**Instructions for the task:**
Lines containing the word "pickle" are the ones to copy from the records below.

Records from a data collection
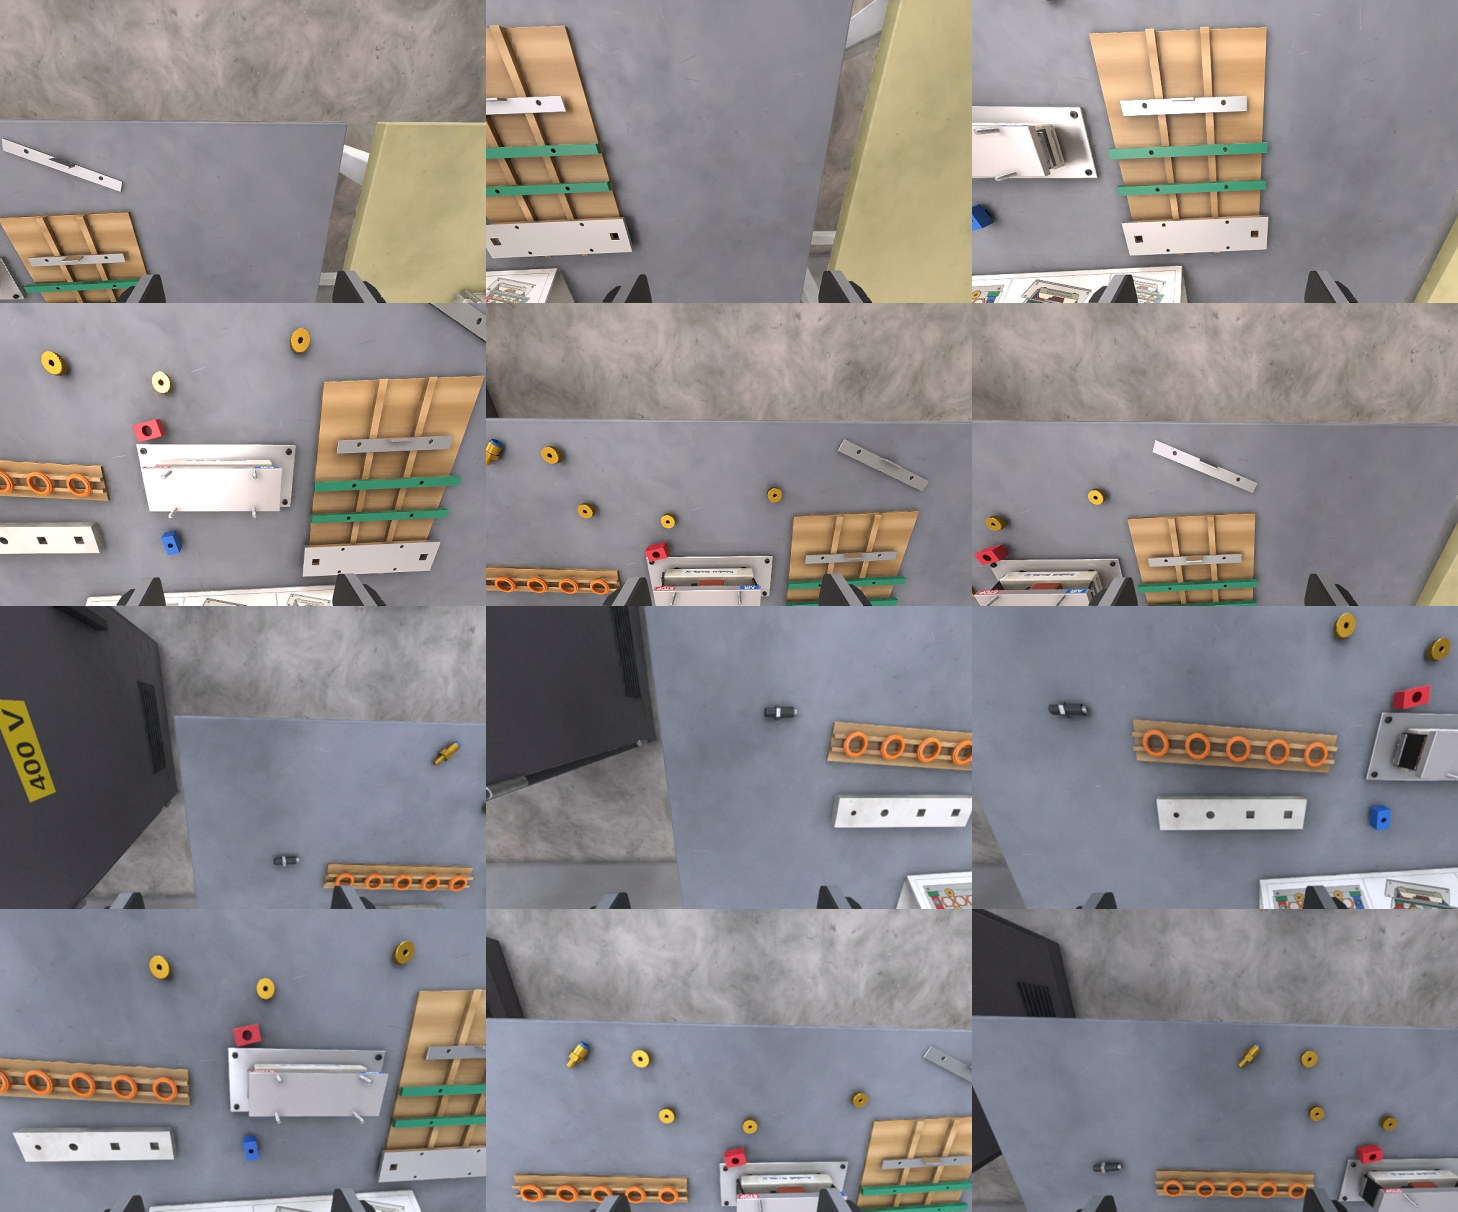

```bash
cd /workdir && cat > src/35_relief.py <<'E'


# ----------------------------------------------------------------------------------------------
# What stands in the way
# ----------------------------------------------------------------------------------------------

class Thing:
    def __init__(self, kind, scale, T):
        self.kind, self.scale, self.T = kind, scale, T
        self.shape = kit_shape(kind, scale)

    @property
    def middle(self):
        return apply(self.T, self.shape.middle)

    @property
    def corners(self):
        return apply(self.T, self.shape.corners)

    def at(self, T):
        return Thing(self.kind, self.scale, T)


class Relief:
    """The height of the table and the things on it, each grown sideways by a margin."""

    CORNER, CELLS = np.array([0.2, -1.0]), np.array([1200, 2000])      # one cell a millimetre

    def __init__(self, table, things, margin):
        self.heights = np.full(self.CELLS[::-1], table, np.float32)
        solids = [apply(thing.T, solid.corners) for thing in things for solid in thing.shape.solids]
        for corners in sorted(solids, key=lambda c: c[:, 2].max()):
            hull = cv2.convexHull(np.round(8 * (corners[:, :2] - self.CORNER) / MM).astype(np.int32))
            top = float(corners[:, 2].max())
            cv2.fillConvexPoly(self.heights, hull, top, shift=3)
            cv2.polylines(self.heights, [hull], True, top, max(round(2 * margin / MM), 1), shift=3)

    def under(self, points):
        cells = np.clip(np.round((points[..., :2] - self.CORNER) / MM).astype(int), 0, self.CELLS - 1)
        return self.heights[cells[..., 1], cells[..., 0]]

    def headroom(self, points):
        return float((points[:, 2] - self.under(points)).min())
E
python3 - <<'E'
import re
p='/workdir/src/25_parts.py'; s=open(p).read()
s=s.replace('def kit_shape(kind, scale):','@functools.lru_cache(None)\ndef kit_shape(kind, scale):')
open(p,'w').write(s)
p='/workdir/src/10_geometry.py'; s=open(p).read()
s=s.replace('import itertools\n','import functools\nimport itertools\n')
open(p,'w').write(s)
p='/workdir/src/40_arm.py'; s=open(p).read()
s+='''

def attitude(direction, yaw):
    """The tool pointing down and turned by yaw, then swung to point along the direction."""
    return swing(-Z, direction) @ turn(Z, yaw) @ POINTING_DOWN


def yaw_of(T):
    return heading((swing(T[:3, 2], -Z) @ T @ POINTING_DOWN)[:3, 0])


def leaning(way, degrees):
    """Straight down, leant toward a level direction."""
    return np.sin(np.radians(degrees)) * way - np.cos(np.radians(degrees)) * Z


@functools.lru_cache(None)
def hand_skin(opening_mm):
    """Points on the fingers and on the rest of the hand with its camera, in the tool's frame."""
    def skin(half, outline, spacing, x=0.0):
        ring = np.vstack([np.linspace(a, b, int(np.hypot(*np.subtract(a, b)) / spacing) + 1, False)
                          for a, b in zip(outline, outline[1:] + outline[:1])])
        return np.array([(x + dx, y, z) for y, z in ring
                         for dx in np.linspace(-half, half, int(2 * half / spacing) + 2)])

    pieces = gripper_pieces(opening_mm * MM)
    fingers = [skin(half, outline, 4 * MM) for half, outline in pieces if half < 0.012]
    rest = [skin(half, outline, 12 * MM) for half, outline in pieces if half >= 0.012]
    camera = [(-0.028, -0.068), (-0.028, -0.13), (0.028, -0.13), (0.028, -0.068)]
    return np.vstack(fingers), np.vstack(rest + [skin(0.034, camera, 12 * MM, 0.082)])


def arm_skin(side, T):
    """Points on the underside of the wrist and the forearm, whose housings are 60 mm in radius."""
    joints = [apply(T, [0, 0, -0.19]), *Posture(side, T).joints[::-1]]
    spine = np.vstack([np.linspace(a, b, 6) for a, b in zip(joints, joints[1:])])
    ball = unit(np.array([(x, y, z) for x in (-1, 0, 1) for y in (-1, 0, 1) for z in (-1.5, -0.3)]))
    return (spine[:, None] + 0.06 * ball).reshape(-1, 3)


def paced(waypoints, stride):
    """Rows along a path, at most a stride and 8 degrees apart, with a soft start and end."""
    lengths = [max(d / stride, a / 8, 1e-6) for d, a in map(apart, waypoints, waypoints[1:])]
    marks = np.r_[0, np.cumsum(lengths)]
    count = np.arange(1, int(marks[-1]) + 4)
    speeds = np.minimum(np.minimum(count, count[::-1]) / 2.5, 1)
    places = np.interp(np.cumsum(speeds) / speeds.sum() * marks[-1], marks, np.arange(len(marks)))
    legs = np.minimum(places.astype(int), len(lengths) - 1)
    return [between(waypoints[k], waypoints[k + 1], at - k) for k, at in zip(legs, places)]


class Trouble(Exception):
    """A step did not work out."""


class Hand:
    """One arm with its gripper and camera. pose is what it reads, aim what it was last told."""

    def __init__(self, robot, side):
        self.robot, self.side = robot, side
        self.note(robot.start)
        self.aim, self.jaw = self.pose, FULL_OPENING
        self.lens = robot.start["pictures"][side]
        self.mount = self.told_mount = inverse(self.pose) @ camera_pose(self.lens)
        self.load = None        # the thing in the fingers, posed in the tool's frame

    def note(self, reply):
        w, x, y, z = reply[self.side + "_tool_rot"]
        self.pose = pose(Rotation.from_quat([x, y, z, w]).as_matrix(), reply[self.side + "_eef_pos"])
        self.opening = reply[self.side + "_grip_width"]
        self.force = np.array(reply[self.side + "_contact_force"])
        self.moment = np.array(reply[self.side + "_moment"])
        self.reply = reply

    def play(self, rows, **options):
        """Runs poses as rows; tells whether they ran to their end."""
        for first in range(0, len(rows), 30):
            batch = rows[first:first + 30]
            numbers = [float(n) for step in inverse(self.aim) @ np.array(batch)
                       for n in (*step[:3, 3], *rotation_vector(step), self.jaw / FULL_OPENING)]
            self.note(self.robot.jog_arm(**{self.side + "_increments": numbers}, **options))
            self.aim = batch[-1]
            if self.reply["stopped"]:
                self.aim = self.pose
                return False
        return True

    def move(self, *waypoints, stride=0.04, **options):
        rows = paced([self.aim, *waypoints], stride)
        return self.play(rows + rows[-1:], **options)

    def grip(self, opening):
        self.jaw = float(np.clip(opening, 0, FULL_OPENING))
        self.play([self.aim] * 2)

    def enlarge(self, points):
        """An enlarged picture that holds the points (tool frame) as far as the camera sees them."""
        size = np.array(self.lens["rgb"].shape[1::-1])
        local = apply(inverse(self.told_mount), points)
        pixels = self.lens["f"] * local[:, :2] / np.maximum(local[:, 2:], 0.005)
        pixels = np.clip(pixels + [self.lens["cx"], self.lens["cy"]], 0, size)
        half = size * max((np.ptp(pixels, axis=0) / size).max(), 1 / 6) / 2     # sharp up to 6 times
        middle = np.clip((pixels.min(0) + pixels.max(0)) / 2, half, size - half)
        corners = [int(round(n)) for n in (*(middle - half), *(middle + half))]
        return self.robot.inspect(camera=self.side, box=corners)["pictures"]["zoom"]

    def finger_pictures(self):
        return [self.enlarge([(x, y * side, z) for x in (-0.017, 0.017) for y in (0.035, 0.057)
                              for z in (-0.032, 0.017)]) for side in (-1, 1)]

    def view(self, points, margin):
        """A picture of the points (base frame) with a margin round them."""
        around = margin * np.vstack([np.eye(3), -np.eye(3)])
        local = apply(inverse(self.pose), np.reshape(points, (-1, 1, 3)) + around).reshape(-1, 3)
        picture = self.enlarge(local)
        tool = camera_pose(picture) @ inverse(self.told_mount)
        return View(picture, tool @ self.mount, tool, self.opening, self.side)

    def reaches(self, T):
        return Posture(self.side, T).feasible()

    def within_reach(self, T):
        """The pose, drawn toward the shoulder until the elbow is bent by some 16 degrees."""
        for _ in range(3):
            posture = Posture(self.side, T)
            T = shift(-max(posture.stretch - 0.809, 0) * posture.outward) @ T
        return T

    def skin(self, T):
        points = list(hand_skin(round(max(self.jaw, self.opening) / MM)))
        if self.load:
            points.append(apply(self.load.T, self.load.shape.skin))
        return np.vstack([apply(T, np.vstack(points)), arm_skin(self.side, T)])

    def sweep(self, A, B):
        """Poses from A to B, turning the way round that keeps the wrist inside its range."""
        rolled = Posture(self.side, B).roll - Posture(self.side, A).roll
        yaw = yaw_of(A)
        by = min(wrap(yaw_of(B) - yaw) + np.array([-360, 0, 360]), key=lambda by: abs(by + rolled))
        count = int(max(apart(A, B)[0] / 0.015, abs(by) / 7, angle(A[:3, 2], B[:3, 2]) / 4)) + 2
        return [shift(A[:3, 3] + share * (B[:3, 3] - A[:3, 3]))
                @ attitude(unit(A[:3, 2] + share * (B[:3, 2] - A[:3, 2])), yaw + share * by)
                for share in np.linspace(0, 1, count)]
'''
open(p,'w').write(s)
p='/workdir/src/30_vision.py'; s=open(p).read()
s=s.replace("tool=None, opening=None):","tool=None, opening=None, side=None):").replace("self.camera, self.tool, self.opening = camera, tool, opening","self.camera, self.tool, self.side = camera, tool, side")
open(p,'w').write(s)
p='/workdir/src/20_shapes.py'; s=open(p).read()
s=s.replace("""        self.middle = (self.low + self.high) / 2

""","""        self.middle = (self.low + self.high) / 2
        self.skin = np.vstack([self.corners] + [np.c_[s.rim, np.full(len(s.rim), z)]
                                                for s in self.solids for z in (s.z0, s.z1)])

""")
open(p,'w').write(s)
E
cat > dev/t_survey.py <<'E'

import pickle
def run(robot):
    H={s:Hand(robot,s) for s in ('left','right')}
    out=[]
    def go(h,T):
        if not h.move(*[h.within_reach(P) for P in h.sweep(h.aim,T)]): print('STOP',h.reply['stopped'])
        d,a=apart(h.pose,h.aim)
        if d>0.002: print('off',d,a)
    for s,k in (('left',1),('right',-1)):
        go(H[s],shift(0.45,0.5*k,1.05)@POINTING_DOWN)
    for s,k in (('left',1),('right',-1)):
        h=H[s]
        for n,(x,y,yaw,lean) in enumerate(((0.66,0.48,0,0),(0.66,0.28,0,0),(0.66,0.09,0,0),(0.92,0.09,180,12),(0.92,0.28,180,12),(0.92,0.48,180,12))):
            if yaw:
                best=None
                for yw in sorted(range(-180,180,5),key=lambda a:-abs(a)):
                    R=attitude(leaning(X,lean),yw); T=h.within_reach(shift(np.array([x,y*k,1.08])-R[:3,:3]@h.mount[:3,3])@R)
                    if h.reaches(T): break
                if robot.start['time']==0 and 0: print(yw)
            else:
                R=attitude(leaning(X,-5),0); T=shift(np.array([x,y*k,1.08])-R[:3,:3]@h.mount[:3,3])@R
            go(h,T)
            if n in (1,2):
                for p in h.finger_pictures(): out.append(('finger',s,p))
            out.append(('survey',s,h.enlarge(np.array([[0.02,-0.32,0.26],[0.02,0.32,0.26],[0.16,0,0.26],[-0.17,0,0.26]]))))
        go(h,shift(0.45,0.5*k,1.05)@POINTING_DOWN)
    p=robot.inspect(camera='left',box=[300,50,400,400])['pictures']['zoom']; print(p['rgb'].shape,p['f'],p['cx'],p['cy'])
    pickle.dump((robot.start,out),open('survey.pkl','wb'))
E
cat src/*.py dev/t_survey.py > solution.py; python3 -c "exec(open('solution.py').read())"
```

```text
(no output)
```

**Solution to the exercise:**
import pickle
    pickle.dump((robot.start,out),open('survey.pkl','wb'))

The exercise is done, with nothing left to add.